The International Energy Agency (IEA) estimates that global oil demand in 2022 will increase by 2.1 million barrels per day over the previous year. This was revised down from the 2022 initial forecast with increase of 3.6 million barrels per day over the previous year. In 2023, global oil demand is expected to increase by another 1.6 million barrels per day to 101.4 million barrels per day higher than 2019 when the Covid-19 outbreak began.

The oil market in 2023 is likely to be highly volatile due to tightening supply after the sanctions on Russian seaborne crude oil started on 5 December 2022. (Sanctions on seaborne refined products will be imposed on 5 February 2023).

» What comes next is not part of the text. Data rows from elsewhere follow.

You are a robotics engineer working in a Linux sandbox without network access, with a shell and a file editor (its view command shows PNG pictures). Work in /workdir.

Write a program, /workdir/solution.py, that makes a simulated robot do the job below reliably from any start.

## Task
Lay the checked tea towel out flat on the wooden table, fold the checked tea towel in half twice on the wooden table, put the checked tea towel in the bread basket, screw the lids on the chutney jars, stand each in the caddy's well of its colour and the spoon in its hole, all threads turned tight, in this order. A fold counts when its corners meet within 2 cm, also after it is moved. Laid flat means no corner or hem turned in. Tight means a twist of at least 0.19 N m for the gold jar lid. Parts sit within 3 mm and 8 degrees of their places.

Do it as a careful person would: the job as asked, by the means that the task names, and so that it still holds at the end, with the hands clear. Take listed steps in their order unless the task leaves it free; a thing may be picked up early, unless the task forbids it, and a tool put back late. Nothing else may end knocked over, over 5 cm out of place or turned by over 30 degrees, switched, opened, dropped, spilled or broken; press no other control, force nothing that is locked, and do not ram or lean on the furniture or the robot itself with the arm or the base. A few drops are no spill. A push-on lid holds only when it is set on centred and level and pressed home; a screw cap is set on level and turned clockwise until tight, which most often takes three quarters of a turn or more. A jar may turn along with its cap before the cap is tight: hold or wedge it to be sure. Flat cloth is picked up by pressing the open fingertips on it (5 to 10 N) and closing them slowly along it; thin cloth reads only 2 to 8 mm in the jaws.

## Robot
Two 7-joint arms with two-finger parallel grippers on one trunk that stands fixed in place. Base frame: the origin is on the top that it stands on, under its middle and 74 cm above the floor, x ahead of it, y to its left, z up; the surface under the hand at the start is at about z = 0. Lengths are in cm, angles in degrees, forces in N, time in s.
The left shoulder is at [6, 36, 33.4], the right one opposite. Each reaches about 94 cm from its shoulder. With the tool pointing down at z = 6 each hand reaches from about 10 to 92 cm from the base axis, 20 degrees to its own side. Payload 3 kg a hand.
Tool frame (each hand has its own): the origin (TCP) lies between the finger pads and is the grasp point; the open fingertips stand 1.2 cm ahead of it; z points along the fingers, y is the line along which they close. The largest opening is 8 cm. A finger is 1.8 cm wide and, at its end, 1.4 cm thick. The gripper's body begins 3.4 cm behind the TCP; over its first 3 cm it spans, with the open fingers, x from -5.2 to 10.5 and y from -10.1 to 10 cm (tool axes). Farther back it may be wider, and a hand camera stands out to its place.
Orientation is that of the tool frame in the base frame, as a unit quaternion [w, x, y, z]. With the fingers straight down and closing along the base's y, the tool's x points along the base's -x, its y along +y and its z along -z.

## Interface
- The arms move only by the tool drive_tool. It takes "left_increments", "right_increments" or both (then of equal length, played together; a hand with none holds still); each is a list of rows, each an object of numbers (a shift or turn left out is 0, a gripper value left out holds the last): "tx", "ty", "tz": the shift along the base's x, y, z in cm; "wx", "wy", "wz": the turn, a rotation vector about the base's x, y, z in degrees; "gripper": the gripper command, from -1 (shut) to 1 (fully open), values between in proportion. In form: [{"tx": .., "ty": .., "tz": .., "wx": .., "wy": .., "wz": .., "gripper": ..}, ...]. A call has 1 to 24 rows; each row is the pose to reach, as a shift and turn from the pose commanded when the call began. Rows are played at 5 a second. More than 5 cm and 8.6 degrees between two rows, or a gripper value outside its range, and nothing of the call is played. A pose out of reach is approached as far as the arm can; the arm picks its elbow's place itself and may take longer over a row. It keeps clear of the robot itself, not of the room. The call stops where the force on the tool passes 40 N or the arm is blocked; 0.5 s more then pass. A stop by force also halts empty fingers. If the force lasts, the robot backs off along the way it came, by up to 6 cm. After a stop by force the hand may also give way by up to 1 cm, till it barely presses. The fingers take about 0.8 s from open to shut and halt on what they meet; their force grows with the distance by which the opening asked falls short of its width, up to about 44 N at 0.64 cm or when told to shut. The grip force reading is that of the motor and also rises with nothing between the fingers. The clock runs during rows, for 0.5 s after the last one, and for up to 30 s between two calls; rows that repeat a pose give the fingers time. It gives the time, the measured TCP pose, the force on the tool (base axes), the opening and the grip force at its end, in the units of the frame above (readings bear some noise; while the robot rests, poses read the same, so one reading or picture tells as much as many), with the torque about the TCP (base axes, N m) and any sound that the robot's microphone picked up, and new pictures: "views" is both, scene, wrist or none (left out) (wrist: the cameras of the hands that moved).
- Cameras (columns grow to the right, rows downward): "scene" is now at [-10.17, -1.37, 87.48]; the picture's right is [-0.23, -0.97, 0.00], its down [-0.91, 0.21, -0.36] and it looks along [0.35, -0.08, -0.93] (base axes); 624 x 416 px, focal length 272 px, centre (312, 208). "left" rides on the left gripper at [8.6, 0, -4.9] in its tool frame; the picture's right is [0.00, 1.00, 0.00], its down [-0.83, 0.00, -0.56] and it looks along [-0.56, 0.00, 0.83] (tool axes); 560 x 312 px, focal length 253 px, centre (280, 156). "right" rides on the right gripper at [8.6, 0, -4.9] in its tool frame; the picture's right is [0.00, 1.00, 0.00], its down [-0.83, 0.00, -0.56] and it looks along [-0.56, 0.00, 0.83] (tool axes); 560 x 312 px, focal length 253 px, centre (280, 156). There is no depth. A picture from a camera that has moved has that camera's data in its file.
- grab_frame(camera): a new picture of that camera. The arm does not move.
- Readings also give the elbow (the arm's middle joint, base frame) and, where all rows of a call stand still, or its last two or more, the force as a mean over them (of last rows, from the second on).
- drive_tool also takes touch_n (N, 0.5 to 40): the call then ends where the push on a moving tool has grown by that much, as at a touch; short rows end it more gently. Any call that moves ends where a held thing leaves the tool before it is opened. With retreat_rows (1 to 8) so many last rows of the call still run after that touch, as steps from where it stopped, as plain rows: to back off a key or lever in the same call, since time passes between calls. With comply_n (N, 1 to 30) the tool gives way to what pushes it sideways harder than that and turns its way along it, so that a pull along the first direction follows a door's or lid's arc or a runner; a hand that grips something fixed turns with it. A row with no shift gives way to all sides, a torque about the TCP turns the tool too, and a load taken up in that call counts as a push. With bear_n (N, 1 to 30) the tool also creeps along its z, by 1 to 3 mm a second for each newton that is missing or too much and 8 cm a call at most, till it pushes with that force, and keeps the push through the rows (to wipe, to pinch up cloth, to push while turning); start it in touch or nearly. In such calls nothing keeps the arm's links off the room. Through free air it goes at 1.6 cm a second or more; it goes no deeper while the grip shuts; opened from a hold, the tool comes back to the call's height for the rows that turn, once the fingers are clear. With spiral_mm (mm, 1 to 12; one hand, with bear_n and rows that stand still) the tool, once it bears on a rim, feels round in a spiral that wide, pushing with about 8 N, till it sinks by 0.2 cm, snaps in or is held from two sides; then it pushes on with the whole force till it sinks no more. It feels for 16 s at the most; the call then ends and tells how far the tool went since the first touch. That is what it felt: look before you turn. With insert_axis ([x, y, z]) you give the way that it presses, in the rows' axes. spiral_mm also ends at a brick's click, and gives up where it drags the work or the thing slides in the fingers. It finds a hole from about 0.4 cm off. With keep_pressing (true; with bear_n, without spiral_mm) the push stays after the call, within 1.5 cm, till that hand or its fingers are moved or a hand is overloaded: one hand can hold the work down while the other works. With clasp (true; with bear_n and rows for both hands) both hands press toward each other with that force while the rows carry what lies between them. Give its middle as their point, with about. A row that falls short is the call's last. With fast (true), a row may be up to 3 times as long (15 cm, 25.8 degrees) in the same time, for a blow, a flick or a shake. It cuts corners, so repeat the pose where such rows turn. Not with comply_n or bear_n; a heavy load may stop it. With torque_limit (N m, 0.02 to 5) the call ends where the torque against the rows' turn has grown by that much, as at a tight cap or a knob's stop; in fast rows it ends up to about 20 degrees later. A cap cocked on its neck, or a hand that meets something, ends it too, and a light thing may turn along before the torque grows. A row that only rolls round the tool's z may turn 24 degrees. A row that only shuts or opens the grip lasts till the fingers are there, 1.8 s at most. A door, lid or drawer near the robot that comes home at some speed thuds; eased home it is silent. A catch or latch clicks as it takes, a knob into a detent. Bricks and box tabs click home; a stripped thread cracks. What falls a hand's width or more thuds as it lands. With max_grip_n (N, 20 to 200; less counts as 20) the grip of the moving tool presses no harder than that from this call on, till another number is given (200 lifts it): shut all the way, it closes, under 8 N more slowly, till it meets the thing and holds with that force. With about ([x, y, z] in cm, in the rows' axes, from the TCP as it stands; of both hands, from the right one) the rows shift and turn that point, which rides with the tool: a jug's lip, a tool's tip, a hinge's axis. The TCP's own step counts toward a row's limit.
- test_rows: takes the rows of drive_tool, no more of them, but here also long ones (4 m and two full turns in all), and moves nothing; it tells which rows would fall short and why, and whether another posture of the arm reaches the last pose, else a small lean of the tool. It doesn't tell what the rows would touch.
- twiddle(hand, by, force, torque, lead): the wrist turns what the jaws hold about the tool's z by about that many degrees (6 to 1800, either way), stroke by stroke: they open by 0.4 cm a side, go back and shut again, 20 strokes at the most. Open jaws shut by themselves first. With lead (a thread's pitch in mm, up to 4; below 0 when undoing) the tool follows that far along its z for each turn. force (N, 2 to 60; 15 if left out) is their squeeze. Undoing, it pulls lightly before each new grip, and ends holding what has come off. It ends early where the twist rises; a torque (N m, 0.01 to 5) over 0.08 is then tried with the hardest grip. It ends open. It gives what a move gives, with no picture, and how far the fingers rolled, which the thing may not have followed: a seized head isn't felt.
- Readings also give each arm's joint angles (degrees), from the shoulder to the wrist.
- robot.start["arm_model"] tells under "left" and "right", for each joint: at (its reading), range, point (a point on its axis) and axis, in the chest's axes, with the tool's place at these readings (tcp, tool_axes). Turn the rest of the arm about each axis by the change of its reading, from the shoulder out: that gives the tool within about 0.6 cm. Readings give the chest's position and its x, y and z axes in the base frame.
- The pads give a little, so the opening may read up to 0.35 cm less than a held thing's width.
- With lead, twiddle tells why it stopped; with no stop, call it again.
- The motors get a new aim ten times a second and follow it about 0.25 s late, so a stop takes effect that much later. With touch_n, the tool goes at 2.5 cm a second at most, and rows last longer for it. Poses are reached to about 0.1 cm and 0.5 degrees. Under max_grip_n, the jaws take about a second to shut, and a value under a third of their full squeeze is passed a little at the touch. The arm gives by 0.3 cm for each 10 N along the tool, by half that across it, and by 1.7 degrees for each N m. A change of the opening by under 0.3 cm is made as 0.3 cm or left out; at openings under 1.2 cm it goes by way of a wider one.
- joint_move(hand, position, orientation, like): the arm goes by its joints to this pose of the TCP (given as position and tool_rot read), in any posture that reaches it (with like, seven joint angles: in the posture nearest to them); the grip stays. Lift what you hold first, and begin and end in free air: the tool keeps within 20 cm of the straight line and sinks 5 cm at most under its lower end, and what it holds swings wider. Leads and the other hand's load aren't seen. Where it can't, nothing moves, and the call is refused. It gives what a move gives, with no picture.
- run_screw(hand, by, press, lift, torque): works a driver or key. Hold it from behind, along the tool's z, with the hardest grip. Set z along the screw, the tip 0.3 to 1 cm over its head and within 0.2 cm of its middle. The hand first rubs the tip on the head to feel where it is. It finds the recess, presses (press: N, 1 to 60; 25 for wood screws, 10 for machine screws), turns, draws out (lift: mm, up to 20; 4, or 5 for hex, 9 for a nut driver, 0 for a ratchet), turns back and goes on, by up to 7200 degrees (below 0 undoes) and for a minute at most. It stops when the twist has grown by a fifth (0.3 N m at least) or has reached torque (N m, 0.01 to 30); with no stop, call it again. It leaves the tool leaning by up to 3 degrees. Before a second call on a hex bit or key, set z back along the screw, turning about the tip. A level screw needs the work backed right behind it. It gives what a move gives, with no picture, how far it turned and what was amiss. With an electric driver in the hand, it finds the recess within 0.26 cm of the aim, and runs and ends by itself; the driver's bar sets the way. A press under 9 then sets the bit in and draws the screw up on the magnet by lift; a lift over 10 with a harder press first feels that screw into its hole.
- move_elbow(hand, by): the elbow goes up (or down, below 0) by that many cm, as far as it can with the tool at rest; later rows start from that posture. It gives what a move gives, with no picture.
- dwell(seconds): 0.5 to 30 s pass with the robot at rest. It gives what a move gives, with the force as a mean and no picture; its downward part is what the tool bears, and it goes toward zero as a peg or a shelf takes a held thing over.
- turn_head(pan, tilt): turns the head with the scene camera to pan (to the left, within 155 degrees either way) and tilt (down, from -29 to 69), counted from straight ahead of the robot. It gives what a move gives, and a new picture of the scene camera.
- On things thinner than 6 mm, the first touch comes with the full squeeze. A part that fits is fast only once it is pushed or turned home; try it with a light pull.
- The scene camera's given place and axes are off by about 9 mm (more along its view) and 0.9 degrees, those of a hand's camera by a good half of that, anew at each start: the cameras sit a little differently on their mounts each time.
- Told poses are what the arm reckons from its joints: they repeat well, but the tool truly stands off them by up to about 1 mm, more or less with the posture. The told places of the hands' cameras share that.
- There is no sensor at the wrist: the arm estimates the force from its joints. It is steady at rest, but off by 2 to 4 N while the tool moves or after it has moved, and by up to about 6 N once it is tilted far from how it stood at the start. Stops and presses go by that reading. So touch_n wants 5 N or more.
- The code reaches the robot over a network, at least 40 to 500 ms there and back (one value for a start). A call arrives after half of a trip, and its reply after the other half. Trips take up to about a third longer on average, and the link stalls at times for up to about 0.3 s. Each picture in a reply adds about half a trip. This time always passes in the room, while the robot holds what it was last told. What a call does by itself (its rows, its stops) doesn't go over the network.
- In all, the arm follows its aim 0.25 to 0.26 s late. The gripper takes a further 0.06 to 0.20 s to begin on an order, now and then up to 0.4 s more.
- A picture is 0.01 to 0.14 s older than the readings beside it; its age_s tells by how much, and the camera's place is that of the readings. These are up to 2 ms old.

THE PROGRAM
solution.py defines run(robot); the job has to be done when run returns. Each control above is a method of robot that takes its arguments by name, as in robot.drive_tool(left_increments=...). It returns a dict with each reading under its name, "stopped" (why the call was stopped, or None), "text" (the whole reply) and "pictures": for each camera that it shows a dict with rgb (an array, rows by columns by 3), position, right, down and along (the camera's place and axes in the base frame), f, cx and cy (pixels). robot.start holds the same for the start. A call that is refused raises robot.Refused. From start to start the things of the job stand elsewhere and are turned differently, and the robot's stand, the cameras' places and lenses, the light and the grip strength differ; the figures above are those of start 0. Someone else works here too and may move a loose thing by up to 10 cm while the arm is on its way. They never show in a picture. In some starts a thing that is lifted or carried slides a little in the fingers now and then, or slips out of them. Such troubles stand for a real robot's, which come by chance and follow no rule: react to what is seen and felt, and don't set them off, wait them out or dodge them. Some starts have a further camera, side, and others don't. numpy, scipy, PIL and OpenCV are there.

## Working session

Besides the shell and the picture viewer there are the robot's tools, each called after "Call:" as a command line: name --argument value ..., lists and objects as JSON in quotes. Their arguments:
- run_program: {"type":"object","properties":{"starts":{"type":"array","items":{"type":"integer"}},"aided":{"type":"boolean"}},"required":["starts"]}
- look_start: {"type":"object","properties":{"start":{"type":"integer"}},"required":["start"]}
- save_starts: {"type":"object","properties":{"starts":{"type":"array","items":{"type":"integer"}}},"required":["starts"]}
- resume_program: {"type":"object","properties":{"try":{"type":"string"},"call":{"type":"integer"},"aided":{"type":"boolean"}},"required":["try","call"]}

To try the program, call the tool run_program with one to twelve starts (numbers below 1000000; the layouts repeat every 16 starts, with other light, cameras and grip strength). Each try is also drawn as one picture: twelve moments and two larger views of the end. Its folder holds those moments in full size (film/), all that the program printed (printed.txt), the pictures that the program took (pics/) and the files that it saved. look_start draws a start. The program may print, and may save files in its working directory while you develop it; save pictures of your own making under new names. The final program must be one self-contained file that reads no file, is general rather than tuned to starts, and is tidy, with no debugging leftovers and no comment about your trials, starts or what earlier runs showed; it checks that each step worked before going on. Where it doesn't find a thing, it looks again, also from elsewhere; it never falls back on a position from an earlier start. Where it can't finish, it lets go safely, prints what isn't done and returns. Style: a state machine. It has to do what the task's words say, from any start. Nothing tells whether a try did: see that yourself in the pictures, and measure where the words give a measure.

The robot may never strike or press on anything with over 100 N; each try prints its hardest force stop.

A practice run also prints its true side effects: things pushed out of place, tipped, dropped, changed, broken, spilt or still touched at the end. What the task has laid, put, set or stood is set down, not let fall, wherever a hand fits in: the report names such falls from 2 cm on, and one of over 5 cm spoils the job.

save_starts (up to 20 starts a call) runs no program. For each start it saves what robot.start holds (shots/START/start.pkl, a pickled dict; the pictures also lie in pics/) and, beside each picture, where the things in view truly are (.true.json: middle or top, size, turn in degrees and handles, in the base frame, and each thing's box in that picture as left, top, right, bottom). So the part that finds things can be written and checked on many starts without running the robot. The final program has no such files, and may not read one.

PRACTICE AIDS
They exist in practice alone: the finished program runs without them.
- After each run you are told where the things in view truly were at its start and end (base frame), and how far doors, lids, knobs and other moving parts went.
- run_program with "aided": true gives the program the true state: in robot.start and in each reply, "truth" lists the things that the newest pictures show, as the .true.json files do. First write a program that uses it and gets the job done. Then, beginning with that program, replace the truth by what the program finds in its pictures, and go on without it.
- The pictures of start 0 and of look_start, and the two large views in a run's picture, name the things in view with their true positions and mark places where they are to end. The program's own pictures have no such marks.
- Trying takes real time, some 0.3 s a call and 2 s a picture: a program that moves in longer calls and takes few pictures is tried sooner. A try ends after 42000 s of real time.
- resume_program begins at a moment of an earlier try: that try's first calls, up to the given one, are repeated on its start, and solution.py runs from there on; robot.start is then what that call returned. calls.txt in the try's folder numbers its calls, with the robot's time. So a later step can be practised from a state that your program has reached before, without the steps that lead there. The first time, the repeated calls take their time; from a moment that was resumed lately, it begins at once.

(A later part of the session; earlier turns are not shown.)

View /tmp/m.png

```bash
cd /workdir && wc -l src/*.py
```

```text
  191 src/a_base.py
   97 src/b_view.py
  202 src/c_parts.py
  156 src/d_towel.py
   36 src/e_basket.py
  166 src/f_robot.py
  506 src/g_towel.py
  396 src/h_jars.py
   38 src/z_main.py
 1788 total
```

The Biden administration tries to improve the global crude supply situation by allowing Venezuela to export crude. Venezuela is projected to increase oil production from the current level of 690,000 barrels per day to 720,000 barrels per day in the second half of 2023 which will help to relieve tightening supply conditions.

In 2023, OPEC and its allies (OPEC+) will continue to regulate crude oil production as per the latest agreement on 5 December 2022 (cut production by 2 million barrels per day from November 2022 until the end of 2023) until the next meeting scheduled on 4 June 2023. OPEC+ production for the month of October 2022 staying at 38.47 million barrels per day or about 2 million barrels per day below the production quota.

Stay tuned as the Russia-Ukraine war drags on into winter and the G7, EU and Australia’s oil price ceiling on Russia and rising central bank interest rates around the world produce continual oil price volatility from the remainder of 2022 through 2023.

PRISM analysts estimate Dubai crude oil prices in 2023 to be in the range of $80-90 per barrel.